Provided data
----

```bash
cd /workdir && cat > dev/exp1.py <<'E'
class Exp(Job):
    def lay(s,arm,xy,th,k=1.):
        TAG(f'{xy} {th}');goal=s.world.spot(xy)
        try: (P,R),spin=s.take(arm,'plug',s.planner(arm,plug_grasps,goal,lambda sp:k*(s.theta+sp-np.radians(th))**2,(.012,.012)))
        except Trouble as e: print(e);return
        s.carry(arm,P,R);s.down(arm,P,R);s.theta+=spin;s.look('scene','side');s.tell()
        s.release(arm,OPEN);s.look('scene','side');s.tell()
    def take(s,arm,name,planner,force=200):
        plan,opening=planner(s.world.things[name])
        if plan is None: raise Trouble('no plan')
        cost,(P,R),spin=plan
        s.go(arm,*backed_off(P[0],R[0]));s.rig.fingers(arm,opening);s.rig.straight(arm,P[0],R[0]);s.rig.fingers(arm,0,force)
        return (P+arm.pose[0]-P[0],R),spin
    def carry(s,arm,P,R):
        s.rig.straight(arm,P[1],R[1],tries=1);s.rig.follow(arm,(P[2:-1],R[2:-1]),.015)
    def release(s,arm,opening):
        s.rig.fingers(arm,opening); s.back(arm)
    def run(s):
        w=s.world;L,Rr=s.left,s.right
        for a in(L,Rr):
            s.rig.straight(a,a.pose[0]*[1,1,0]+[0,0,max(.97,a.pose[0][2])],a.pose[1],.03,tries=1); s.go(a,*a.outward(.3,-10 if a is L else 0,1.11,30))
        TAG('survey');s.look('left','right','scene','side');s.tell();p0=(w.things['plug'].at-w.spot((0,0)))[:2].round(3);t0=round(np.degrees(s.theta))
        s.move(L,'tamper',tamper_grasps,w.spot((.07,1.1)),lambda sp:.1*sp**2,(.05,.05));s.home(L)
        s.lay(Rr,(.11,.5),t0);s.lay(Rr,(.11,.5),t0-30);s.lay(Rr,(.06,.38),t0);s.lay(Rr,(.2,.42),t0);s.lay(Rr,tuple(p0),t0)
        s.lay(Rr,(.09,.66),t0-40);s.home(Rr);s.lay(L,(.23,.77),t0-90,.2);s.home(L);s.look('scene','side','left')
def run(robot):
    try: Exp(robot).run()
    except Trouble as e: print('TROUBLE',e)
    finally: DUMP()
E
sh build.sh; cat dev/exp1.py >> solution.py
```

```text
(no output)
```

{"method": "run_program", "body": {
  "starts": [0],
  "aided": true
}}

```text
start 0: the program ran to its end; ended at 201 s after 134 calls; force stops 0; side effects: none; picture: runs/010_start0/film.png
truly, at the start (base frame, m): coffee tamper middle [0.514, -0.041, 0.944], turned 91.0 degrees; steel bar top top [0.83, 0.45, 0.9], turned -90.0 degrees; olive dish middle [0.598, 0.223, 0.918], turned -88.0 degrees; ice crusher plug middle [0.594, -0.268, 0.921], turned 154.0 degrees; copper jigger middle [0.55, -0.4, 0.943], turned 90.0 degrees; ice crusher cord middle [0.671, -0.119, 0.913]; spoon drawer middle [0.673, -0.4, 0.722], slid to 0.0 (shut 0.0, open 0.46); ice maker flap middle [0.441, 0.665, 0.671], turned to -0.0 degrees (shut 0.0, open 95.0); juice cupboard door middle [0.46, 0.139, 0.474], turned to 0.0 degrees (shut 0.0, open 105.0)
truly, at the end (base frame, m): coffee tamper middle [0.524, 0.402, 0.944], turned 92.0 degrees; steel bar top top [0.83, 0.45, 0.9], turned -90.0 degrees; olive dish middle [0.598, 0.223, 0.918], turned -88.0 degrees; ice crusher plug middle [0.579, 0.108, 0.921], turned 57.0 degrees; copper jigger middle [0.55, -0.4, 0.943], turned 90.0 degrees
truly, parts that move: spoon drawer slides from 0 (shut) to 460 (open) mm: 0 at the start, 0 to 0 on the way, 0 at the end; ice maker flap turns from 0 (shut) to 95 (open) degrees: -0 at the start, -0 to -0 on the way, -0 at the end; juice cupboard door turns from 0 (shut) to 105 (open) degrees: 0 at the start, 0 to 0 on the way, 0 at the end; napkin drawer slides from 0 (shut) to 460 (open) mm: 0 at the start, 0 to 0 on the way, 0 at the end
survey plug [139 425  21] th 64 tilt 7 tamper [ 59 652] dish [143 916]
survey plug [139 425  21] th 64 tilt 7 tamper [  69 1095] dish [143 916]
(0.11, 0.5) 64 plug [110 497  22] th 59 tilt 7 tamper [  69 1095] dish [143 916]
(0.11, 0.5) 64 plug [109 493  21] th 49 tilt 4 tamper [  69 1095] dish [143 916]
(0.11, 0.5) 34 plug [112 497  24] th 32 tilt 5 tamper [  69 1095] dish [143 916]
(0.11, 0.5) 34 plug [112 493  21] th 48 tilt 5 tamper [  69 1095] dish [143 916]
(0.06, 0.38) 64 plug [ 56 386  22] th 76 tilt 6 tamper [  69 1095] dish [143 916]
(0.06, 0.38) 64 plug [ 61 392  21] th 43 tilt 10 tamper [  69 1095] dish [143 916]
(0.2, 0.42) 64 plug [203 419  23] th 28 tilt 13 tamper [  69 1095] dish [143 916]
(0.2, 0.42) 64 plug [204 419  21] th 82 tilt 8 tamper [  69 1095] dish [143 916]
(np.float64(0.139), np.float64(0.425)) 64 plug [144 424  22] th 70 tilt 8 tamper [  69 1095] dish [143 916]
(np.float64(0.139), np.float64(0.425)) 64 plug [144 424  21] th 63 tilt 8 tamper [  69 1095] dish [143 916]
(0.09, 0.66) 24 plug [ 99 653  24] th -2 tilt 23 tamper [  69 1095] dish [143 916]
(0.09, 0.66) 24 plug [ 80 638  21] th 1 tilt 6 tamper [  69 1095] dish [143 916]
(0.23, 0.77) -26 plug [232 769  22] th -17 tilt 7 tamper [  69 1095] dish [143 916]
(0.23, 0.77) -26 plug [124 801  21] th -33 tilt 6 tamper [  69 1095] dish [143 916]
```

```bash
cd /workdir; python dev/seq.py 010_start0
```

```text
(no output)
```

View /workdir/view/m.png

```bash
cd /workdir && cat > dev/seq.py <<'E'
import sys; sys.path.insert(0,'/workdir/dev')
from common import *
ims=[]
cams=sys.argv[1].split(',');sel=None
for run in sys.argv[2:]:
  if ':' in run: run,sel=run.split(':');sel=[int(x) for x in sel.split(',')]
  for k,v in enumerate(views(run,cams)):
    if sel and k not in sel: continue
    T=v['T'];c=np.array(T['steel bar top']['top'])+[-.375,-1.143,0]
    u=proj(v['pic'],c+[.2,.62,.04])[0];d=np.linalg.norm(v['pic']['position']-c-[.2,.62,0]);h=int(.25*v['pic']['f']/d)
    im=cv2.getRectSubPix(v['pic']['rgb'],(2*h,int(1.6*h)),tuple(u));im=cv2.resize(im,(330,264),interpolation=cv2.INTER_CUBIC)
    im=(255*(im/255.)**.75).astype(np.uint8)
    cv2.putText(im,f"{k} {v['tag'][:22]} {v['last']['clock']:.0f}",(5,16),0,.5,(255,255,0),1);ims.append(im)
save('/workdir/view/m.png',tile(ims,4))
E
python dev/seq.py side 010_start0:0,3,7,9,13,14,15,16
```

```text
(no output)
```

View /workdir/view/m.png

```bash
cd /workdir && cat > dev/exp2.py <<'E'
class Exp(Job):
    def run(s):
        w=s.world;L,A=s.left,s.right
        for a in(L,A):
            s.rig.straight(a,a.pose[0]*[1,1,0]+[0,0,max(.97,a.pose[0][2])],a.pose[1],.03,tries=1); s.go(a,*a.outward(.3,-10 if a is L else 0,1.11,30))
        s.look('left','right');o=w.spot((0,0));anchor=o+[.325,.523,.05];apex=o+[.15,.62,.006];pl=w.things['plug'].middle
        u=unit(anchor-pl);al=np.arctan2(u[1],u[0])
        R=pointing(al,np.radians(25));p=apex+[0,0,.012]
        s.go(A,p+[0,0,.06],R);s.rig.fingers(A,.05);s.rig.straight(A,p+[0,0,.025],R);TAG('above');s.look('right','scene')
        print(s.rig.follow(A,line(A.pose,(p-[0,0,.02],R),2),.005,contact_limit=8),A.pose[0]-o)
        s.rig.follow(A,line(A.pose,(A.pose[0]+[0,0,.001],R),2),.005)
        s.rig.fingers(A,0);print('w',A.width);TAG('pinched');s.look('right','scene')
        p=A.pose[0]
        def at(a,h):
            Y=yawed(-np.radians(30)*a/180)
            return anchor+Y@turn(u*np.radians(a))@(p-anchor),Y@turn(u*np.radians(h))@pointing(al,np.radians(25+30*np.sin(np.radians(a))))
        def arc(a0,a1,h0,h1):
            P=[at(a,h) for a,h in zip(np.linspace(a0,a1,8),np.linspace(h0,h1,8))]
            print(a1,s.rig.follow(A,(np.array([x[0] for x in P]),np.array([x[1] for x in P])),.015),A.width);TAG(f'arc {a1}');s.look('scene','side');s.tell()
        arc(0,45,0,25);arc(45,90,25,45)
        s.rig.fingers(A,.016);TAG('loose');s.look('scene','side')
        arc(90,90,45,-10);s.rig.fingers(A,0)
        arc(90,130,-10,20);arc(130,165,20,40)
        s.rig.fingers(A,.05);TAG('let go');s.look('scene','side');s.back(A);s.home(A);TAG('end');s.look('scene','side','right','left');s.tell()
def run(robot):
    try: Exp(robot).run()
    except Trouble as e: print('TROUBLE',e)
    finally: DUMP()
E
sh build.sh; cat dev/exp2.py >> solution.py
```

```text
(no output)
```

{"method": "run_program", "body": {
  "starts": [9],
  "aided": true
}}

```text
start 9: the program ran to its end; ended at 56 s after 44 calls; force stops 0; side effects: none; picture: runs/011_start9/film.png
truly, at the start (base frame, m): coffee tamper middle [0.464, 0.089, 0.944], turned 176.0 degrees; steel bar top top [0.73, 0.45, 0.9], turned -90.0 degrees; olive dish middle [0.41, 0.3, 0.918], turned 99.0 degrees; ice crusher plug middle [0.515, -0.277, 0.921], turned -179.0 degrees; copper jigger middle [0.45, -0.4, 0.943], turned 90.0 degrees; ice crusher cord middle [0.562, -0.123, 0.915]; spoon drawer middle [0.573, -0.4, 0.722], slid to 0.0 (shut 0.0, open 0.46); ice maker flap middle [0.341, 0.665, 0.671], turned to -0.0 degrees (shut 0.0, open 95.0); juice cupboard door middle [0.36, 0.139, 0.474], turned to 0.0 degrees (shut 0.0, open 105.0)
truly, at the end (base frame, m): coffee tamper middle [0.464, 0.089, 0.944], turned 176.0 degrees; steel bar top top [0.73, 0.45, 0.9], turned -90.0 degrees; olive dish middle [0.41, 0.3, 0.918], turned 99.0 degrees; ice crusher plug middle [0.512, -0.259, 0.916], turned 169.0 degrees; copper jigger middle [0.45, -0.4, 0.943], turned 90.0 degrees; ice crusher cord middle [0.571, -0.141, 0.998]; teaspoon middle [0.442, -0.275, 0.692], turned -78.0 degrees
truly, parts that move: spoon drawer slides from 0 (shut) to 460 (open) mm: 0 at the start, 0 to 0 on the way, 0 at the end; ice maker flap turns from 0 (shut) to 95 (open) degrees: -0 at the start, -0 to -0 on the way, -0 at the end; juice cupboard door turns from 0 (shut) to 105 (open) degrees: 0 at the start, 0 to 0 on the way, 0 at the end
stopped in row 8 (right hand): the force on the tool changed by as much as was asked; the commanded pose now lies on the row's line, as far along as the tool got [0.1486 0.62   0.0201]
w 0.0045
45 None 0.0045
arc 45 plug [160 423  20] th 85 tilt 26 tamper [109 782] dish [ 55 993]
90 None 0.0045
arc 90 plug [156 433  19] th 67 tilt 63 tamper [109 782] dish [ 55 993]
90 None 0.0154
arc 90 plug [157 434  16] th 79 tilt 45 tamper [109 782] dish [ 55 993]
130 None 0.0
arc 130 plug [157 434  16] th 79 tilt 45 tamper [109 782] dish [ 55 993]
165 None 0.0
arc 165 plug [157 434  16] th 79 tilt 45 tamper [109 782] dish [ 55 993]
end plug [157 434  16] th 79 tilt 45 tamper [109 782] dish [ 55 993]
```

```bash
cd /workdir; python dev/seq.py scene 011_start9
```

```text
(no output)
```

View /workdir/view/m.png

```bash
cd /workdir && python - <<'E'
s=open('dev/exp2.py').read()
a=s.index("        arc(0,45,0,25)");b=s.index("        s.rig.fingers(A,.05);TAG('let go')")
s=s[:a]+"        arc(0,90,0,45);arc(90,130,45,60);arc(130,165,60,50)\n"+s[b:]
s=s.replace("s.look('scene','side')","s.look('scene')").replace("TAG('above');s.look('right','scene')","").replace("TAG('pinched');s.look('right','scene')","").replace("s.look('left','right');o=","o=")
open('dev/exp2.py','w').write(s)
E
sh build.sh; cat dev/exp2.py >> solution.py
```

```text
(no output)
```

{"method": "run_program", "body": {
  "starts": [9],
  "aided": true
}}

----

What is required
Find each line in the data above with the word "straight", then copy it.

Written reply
        s.go(arm,*backed_off(P[0],R[0]));s.rig.fingers(arm,opening);s.rig.straight(arm,P[0],R[0]);s.rig.fingers(arm,0,force)
        s.rig.straight(arm,P[1],R[1],tries=1);s.rig.follow(arm,(P[2:-1],R[2:-1]),.015)
            s.rig.straight(a,a.pose[0]*[1,1,0]+[0,0,max(.97,a.pose[0][2])],a.pose[1],.03,tries=1); s.go(a,*a.outward(.3,-10 if a is L else 0,1.11,30))
            s.rig.straight(a,a.pose[0]*[1,1,0]+[0,0,max(.97,a.pose[0][2])],a.pose[1],.03,tries=1); s.go(a,*a.outward(.3,-10 if a is L else 0,1.11,30))
        s.go(A,p+[0,0,.06],R);s.rig.fingers(A,.05);s.rig.straight(A,p+[0,0,.025],R);TAG('above');s.look('right','scene')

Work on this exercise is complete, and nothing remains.